Turn the problem on its head:  Use the data on
surviving species to try to determine the effects of
the K/T impact.
    What survives?  Burrowing animals. (and birds)
    The lung rupture and heat/fire kills all large
animals with some exceptions.
    What happened to the small burrowing dinosaurs and
lizards? Small burrowing lizards and dinosaurs could
have survived the initial blast, but they would have
been dependent on sunlight for metabolic regulation.

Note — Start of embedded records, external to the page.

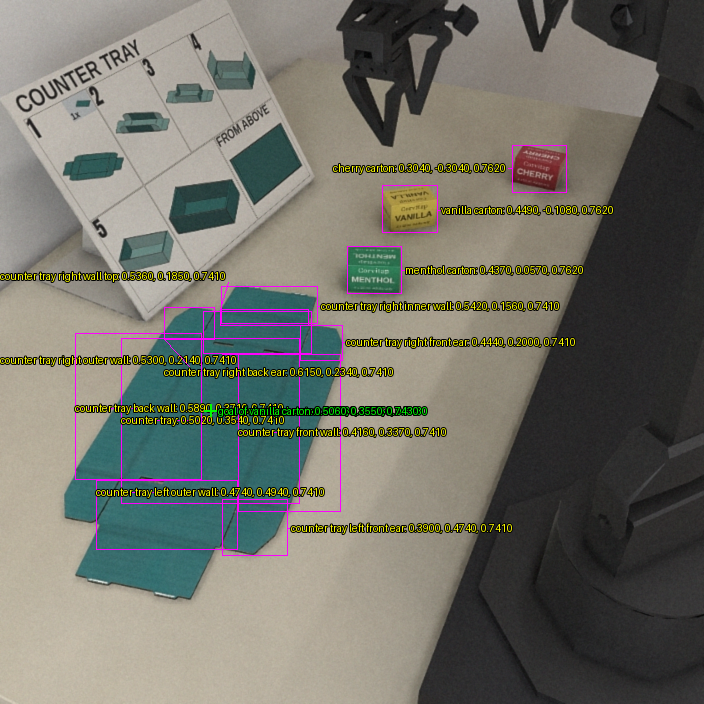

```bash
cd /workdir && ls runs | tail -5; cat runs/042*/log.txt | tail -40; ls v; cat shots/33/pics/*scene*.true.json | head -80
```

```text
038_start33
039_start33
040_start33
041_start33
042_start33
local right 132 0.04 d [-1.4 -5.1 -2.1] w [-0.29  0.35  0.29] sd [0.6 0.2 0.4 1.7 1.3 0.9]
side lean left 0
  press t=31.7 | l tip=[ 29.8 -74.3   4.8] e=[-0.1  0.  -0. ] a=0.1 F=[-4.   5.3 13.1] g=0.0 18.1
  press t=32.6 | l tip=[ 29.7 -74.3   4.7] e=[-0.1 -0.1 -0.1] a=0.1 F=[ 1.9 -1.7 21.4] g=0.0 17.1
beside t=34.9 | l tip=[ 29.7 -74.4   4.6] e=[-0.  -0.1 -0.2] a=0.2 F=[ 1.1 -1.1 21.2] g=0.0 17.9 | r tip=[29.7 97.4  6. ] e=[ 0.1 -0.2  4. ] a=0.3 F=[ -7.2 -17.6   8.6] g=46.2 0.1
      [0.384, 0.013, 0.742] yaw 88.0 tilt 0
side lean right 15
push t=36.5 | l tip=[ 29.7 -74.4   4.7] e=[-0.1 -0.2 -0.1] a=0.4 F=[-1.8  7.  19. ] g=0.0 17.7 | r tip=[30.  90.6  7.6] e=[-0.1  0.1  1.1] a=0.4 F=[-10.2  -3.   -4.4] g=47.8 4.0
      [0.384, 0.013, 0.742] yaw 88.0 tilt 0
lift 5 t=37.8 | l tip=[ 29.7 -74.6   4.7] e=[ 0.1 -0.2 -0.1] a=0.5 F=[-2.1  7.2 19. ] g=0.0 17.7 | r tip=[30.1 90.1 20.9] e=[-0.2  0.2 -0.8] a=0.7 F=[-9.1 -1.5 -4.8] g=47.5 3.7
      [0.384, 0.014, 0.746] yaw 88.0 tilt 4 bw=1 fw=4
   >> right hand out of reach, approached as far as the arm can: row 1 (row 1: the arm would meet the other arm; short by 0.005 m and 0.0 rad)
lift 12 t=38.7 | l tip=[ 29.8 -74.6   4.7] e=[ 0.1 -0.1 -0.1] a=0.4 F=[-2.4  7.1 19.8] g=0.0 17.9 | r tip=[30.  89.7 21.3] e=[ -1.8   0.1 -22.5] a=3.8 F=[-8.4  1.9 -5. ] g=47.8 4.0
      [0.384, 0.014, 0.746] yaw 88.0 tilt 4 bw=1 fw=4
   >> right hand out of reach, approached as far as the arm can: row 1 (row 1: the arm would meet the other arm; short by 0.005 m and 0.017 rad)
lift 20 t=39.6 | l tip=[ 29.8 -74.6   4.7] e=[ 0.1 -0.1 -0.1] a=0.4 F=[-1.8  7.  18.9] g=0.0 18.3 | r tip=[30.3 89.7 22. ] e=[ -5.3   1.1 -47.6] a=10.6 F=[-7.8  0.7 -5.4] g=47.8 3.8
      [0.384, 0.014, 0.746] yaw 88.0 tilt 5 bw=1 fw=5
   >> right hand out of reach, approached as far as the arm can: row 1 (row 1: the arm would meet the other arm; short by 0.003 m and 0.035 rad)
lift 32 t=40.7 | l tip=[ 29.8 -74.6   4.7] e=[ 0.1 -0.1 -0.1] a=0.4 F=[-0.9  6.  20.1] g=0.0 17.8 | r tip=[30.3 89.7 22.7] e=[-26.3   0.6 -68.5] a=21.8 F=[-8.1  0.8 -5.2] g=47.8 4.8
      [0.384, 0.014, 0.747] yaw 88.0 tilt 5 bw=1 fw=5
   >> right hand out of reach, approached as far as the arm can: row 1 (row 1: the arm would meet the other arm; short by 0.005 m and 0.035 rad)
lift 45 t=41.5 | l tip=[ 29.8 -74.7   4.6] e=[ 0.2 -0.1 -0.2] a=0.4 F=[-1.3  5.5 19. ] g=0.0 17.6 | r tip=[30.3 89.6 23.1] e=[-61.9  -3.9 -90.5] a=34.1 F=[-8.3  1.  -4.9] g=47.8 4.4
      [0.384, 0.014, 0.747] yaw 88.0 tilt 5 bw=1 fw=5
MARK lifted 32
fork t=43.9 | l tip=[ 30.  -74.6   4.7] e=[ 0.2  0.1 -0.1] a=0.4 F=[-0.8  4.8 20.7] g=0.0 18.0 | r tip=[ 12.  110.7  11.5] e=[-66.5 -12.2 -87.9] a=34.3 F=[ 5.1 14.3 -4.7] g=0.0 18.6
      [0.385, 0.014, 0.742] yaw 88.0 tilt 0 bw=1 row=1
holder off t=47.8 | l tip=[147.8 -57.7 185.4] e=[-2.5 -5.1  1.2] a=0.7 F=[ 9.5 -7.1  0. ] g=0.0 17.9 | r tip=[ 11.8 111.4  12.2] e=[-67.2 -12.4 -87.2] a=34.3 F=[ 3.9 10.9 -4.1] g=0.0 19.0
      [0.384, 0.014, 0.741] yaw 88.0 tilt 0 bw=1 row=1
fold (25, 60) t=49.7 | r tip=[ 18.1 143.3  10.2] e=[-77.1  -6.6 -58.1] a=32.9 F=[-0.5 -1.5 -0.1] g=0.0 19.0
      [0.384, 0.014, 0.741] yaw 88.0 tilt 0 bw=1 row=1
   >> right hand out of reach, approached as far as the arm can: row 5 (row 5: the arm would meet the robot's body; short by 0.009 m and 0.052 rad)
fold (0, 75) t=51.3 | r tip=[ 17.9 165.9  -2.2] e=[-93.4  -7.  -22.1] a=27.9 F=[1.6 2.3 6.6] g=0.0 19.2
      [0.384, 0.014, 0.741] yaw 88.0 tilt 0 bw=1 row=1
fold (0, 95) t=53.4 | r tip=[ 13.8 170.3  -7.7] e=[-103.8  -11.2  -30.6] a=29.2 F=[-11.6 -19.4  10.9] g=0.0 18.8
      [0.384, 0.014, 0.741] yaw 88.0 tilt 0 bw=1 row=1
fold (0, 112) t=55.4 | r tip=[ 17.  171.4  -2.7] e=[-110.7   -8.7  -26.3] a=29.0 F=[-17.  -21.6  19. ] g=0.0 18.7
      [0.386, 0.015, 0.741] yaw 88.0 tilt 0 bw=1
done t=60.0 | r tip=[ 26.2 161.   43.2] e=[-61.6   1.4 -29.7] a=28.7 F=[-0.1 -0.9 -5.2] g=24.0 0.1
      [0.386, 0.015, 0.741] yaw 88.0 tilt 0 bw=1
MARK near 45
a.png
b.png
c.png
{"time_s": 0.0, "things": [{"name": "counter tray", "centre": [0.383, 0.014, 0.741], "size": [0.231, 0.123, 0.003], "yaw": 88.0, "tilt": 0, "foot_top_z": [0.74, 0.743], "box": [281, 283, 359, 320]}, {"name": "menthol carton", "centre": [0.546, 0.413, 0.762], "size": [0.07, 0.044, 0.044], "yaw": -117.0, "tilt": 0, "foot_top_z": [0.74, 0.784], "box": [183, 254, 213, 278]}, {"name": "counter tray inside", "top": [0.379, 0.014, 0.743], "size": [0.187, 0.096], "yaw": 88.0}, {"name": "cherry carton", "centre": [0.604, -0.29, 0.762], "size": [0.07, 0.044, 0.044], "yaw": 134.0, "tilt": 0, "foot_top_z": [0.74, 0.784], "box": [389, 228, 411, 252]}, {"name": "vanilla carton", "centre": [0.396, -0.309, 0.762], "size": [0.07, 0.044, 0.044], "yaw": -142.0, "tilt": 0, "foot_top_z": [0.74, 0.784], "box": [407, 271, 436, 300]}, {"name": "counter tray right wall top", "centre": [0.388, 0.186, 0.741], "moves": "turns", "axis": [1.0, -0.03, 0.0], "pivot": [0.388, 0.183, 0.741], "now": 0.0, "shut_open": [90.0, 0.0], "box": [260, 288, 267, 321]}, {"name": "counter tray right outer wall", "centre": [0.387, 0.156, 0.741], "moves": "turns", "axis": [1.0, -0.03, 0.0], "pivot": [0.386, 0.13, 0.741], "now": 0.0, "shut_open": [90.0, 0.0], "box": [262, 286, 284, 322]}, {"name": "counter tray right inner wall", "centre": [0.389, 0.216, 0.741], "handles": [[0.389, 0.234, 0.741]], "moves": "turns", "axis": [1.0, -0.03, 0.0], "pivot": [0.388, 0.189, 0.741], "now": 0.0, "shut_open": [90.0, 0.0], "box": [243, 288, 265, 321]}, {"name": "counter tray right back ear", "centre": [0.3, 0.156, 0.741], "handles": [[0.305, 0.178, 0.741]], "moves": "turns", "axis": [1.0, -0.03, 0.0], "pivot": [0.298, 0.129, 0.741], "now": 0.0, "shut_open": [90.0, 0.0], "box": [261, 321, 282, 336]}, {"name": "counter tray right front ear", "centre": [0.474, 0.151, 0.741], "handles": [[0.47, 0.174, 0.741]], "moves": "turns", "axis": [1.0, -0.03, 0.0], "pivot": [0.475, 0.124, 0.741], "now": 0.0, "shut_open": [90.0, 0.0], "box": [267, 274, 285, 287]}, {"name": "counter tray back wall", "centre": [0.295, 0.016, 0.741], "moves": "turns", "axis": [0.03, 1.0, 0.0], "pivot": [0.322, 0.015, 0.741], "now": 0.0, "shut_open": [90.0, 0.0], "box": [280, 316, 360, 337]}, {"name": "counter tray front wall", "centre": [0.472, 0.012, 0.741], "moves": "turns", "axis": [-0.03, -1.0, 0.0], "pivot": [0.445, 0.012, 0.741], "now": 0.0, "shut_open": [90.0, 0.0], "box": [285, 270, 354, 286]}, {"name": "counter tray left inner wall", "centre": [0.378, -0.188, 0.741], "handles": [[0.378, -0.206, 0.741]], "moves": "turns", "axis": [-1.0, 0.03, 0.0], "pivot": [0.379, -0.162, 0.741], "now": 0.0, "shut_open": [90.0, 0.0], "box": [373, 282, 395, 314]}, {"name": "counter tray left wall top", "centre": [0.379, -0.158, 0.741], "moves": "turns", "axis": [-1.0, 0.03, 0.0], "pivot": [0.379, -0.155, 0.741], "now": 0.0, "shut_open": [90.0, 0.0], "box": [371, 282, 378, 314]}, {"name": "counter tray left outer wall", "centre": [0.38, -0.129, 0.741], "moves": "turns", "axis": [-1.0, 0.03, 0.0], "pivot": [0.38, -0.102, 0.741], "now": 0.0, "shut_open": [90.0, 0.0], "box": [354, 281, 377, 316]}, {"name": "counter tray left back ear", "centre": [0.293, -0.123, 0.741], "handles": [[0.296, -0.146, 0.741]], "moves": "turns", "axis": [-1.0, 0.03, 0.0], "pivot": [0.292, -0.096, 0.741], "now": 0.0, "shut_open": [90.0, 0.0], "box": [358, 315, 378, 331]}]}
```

Crocodiles, alligators, turtles, and snakes all use
aquatic environments, which must have allowed them in
some way to survive. 
    The marine environment was pretty well trashed,
most think through acid rain, but whether it still
provided food for these survivors is open. Some
turtles are vegetarian, but snakes, alligators and
crocodiles are carnivours.  Why this acid rain did not
take out the alligators, crocodiles, turtles, and
snakes is open.
    The metabolism of small burrowing mammals is not
dependent on sunlight, and they feed on vegetation.
Living underground, they were safe from the acid rain.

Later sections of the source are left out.